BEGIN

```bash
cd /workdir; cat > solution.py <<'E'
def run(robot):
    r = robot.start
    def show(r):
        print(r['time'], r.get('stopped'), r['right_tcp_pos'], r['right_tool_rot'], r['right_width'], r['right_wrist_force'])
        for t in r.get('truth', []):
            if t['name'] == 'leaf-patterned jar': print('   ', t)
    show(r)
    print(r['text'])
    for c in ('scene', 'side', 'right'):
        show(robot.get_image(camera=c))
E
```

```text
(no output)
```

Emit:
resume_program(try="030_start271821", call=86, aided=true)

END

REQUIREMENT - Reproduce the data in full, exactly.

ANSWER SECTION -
```bash
cd /workdir; cat > solution.py <<'E'
def run(robot):
    r = robot.start
    def show(r):
        print(r['time'], r.get('stopped'), r['right_tcp_pos'], r['right_tool_rot'], r['right_width'], r['right_wrist_force'])
        for t in r.get('truth', []):
            if t['name'] == 'leaf-patterned jar': print('   ', t)
    show(r)
    print(r['text'])
    for c in ('scene', 'side', 'right'):
        show(robot.get_image(camera=c))
E
```

```text
(no output)
```

Emit:
resume_program(try="030_start271821", call=86, aided=true)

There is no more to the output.